Maduro gracie plus d’une centaine d’opposants

Le président vénézuélien Nicolas Maduro a gracié plus de cent opposants, dont des députés et des collaborateurs du chef de file de l’opposition Juan Guaido, «dans le but de promouvoir la réconciliation nationale», à trois mois de législatives que l’opposition appelle à boycotter.

Le gouvernement utilise ces grâces «comme monnaie d’échange» pour «légitimer les élections législatives du 6 décembre a réagi M. Guaido. «On ne gracie pas des innocents ni ceux qui ont une immunité. » «Une grâce présidentielle est accordée aux citoyens mentionnés ci-dessous», avait un peu plus tôt déclaré le ministre de la Communication Jorge Rodriguez, en lisant une liste de noms lors d’une conférence de presse diffusée par la télévision d’Etat. Dans cette liste longue de 110 noms figurent des opposants détenus. D’autres sont en liberté ou en exil.
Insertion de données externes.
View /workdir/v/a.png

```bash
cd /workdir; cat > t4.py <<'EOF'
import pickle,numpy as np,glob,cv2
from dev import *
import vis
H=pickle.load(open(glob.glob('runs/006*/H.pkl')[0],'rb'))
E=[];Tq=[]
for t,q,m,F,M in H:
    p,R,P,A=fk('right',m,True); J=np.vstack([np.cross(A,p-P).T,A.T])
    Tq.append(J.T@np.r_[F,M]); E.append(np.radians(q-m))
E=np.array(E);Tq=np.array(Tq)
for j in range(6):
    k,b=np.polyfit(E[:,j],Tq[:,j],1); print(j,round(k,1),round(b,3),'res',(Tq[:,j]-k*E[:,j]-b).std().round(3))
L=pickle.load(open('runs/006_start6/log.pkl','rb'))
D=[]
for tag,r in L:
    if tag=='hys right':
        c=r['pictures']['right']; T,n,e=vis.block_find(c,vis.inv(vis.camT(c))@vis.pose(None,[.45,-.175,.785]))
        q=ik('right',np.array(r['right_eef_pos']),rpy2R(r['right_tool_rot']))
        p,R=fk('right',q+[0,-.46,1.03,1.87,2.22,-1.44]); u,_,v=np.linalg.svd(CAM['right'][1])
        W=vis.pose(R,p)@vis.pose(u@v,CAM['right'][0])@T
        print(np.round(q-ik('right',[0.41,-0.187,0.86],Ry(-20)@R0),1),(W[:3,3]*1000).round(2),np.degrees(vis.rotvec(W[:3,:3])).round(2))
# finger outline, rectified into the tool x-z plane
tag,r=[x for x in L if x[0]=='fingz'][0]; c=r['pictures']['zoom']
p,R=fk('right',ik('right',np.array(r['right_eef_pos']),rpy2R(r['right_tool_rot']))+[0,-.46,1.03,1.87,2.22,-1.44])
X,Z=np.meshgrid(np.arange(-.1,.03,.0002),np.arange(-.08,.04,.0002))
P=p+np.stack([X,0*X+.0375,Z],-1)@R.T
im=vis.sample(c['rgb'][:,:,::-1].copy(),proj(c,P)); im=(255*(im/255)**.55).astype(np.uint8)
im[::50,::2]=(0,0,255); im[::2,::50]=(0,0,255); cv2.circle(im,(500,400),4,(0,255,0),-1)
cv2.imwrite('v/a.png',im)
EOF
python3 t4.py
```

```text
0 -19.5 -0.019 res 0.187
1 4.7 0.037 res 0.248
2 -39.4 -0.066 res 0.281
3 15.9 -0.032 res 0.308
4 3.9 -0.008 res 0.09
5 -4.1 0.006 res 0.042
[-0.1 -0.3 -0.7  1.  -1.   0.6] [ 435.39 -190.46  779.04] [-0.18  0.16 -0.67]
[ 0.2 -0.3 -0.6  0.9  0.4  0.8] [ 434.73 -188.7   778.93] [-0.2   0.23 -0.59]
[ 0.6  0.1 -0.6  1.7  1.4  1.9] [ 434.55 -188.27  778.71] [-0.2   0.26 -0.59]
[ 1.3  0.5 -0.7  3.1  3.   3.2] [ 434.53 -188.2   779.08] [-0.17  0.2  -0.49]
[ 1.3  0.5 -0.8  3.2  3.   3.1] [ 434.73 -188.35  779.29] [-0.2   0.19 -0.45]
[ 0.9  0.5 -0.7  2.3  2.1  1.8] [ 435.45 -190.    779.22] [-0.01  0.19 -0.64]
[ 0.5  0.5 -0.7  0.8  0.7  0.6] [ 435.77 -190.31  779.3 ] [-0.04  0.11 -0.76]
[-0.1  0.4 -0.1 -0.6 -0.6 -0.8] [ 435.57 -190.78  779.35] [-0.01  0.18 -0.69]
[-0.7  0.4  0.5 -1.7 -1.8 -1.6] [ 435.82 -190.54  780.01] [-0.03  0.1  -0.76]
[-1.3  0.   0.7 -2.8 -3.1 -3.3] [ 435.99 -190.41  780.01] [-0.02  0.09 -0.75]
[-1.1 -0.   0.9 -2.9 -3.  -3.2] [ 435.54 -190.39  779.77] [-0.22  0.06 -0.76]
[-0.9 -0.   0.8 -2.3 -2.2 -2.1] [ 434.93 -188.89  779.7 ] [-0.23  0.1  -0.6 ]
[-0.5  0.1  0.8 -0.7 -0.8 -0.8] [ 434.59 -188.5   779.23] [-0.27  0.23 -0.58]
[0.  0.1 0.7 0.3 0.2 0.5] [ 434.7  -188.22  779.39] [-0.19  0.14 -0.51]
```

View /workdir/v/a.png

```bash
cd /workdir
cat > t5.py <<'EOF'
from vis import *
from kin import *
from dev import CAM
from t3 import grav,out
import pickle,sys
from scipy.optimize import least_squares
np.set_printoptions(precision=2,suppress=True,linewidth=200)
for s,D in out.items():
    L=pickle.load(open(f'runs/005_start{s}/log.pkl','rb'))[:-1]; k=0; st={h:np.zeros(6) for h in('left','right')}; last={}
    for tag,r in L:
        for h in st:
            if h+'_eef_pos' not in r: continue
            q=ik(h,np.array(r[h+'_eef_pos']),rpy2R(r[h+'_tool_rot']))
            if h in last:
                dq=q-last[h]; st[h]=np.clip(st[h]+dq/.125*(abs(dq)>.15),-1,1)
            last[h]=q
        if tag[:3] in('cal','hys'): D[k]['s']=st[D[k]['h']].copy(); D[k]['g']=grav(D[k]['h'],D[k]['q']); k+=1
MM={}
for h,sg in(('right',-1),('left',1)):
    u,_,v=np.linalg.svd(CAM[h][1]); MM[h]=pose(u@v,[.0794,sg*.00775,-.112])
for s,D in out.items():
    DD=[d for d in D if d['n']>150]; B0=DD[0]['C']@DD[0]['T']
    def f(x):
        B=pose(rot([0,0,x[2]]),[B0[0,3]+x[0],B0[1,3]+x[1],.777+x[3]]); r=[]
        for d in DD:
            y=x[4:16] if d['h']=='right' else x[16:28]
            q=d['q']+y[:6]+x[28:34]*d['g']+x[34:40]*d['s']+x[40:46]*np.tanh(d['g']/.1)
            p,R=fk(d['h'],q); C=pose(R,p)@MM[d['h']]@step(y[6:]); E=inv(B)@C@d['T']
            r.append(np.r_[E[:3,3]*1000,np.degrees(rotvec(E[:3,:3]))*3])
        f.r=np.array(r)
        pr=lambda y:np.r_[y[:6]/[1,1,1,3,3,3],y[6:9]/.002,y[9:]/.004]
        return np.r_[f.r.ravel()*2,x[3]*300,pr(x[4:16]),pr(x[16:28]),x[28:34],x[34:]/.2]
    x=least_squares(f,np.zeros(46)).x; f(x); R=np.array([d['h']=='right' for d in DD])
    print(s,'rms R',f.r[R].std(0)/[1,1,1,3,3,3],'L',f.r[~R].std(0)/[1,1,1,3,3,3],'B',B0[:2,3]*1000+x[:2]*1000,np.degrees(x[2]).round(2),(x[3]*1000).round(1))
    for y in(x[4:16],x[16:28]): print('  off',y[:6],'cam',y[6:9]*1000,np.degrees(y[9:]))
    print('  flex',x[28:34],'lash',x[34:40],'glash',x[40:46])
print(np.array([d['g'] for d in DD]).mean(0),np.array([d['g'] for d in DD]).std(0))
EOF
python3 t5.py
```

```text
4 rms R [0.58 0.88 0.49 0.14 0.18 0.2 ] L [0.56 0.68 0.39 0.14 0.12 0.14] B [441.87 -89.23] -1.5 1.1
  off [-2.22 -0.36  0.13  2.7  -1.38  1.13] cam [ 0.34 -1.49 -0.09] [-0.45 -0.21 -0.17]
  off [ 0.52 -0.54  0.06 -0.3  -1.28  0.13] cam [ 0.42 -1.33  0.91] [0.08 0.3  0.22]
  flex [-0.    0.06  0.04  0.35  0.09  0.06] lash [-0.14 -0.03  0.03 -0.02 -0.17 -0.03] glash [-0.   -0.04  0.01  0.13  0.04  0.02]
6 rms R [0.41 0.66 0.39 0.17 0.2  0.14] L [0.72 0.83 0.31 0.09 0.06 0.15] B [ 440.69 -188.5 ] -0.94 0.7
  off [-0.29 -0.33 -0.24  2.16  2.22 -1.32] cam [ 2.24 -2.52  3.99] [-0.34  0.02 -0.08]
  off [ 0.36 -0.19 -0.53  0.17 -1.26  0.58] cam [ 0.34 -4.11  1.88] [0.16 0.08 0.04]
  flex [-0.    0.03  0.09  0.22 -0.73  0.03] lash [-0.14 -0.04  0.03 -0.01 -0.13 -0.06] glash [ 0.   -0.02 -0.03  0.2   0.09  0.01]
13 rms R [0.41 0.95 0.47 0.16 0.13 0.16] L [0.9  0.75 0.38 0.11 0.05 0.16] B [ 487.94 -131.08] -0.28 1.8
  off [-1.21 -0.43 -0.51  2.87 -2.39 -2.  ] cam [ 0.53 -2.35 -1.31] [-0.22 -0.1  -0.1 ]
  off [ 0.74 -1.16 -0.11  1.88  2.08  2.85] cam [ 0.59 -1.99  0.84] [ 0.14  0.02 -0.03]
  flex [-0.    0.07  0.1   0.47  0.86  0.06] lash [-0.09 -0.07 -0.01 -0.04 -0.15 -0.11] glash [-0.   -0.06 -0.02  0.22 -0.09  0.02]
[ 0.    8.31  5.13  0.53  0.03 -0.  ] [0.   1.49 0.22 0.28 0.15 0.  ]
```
La figure la plus emblématique de cette liste est Roberto Marrero, bras droit et chef de cabinet de Juan Guaido. Il avait été arrêté pour «terrorisme» et incarcéré en mars 2019, deux mois après que M. Guaido s’est déclaré président par intérim du Venezuela, en janvier de cette année-là. M. Marrero a été libéré, lundi soir, ainsi que d’autres opposants tels les parlementaires Gilber Caro et Renzo Prieto, farouchement anti-Maduro, ou l’avocate Antonia Turbay. Depuis janvier 2019, Juan Guaido estime que le président socialiste, qui jouit du soutien de Cuba, de la Chine et de la Russie, est un «usurpateur». Il ne figure pas parmi les personnes graciées. La justice vénézuélienne le poursuit dans plus d’une demi-douzaine d’affaires. Il est notamment accusé d’avoir voulu renverser Nicolas Maduro lors d’un appel au soulèvement de l’armée — resté sans effet — le 30 avril 2019. Certains opposants graciés ont été condamnés ou font l’objet de poursuites sans pour autant être incarcérés. C’est le cas par exemple de Henry Ramos Allup, une figure de l’opposition. D’autres sont en exil, comme le député Luis Florido. Freddy Guevara, qui appartient à Voluntad Popular (Volonté populaire), le parti de Juan Guaido, est, lui, réfugié dans l’ambassade du Chili à Caracas depuis novembre 2017. Il avait été à la pointe des manifestations antigouvernementales organisées cette année-là, où plus de
125 personnes avaient été tuées.

L’annonce de la grâce présidentielle intervient trois mois avant les élections législatives du 6 décembre que Juan Guaido ainsi qu’une trentaine de partis d’opposition comptent boycotter. Ils jugent que leur organisation par les autorités chavistes est «frauduleuse». Côté gouvernemental, M. Maduro a affirmé dimanche qu’il comptait appuyer des mesures qui mènent le Venezuela à un «dialogue profond» et à la «réconciliation» avant le scrutin.